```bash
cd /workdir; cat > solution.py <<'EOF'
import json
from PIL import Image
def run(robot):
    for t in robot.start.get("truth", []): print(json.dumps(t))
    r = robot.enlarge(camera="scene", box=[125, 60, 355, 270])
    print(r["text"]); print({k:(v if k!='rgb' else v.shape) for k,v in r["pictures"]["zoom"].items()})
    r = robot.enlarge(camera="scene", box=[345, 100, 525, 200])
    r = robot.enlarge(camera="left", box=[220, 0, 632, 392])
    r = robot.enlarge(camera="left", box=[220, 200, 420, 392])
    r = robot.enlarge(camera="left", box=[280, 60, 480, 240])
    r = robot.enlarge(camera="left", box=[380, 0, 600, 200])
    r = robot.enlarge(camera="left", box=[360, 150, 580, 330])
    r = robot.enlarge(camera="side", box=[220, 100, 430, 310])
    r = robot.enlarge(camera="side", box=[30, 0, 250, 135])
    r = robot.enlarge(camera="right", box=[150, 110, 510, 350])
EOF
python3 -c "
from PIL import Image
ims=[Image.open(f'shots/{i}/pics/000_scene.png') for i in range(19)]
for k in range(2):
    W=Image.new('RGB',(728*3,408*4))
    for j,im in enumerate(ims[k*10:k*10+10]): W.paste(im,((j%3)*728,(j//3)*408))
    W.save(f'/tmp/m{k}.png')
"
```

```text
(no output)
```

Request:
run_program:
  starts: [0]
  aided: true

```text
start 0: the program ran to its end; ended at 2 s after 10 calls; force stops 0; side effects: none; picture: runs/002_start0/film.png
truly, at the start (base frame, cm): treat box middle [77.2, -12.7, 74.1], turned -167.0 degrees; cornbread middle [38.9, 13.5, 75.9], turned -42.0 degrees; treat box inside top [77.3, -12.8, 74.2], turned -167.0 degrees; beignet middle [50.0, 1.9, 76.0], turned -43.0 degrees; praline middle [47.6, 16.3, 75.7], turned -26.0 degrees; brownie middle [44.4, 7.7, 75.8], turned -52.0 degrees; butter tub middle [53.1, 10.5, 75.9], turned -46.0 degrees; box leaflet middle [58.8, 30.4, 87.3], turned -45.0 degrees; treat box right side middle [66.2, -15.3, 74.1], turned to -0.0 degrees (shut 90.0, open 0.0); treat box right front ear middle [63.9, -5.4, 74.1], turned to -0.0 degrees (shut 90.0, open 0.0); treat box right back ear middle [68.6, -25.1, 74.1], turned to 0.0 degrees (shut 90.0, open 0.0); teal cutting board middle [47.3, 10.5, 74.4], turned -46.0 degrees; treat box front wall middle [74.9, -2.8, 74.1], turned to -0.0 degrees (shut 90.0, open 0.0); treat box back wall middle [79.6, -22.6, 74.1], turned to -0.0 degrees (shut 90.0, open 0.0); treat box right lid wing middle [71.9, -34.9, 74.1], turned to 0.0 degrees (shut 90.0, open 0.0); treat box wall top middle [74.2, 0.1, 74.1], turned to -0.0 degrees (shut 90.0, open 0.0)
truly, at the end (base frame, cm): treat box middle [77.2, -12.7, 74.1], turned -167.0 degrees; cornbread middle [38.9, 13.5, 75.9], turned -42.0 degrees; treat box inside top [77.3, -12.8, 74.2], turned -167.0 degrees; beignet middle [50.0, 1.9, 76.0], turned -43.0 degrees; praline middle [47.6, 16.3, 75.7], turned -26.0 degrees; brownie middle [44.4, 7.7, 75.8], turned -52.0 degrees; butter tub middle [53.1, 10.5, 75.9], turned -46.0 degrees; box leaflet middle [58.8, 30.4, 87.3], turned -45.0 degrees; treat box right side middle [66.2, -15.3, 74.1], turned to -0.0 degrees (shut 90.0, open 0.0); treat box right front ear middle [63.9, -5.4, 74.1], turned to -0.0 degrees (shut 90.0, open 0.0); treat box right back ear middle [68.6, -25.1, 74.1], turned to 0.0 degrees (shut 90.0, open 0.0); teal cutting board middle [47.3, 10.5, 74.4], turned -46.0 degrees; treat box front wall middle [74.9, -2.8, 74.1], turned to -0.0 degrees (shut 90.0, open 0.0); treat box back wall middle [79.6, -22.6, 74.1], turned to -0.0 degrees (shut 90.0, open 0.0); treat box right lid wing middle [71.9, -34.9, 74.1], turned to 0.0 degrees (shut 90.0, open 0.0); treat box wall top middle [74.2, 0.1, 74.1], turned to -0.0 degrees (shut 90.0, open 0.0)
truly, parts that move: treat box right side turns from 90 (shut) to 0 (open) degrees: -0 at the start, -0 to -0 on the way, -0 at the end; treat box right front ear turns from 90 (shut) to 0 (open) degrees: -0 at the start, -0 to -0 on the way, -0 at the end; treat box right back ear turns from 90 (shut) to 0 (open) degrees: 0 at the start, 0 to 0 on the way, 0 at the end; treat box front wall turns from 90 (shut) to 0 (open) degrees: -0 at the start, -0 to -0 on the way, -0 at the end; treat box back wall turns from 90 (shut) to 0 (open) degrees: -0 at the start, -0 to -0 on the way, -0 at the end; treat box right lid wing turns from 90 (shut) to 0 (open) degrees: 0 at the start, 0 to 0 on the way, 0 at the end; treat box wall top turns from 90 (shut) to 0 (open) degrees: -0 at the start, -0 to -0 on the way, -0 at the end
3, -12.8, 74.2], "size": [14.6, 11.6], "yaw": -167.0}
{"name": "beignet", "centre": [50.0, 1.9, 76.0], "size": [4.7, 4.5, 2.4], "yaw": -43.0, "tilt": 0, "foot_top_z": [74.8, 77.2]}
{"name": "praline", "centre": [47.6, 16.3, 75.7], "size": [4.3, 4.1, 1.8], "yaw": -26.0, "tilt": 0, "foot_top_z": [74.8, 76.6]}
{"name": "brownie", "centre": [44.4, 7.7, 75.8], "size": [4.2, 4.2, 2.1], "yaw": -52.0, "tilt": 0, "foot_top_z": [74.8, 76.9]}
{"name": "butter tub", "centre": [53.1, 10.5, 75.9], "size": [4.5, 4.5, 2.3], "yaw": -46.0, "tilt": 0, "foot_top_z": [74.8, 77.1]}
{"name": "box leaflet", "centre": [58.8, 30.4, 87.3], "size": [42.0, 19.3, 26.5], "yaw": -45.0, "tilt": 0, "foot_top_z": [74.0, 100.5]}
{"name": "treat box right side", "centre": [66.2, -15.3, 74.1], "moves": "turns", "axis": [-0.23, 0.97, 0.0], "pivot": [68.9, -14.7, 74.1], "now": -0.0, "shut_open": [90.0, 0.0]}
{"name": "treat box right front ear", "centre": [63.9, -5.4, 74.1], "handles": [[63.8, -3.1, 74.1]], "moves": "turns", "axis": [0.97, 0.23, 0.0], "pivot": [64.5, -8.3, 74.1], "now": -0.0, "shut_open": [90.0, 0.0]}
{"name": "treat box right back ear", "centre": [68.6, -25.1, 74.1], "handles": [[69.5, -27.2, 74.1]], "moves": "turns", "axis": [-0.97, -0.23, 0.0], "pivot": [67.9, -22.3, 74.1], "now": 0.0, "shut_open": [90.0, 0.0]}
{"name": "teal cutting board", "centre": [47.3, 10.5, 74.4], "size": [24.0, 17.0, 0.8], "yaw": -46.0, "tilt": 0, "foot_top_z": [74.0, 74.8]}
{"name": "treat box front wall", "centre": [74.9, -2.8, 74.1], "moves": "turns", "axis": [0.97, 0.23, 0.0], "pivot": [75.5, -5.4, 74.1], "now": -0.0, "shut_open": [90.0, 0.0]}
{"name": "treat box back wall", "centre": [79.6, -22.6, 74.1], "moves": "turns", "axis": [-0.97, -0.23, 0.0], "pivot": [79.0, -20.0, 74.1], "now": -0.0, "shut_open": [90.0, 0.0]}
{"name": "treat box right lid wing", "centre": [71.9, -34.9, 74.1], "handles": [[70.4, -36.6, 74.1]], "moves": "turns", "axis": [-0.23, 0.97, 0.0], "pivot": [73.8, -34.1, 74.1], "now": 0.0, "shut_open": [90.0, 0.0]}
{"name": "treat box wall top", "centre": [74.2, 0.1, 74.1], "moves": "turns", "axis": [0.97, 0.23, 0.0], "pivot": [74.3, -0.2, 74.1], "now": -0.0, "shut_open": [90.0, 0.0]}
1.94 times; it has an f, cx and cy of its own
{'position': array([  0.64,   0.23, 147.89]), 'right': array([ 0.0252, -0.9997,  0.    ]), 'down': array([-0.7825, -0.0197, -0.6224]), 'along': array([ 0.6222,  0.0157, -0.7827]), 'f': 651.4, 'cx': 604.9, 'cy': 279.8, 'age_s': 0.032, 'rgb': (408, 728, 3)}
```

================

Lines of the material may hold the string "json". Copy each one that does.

import json
    for t in robot.start.get("truth", []): print(json.dumps(t))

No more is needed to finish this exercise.